I tried to remember if vampires could die from blood loss. I knew starvation could kill them, but it had to be a very long time. At any right, but the looks of the puddle growing underneath me, I had lost almost all the blood I had in me.
I was starting to feel it. My insides felt like they were burning and shriveling up. There was this weird painful sense of being deflated. My mind had fogged up so much I couldn’t understand anything Jack was saying to me, and everything I could see had blurred completely into a red haze. I couldn’t feel actual bloodlust because I was too weak. All the strength had seeped out of me, and it was replaced with some of the most intense pain I had ever felt. I started screaming until Jack put his hand over mouth. I could smell and taste my blood on his hand, and my stomach lurched.

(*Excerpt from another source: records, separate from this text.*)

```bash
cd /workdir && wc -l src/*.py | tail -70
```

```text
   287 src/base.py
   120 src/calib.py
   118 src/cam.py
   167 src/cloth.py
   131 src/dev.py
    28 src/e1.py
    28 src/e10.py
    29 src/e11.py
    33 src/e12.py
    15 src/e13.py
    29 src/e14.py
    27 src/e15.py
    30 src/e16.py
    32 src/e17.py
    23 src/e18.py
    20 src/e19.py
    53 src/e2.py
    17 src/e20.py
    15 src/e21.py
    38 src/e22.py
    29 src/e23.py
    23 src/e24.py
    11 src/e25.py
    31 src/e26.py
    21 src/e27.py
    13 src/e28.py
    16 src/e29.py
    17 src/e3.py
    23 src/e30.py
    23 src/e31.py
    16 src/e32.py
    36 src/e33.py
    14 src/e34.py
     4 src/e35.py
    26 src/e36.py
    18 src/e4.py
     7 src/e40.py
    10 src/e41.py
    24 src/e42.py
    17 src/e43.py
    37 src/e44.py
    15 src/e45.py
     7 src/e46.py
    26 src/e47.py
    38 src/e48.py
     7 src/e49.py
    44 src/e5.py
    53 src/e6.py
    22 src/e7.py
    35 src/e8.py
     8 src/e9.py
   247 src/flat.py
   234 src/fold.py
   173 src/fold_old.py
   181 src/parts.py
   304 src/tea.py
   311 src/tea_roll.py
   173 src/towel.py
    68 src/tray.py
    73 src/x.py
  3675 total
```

The ground seemed to move around me, falling away. A cold wind blew over me, but I could barely feel it. I couldn’t see anything. There was just the pain. I could smell blood, and that frantic animal part of me was barreling in. I tried to move, to fight to get at the blood, my arms wouldn’t work. They were shaking violently, and I wondered dully if I was having a seizure. The world swayed and bowed around me, and I was about ready to kill Jack to get his blood. The pain was so excoriating that I would’ve killed anyone to make it stop.
“Alice, drink.” Jack’s voice in my ear, but I didn’t know what he was talking about. I could smell him, but it wasn’t his blood. It was warm and fresh and pounding quickly. I wanted to drink it, but I couldn’t find it. I couldn’t speak or move.
Then I felt it. Warm skin pressed against my lips, and I felt the pulse of his veins throbbing on my mouth. Without thinking, I sunk my teeth and started drinking. Almost instantly, my strength picked up, and I grabbed onto whoever I was drinking. I pressed them closer to me and drank furtively. My mind flashed onto when I saw Milo biting Jane and how he had looked like an animal, and I knew that I was eating like that, but I didn’t have a choice.
The pain stopped, then pleasure slowly trickled through me. Delirious heat spread through me.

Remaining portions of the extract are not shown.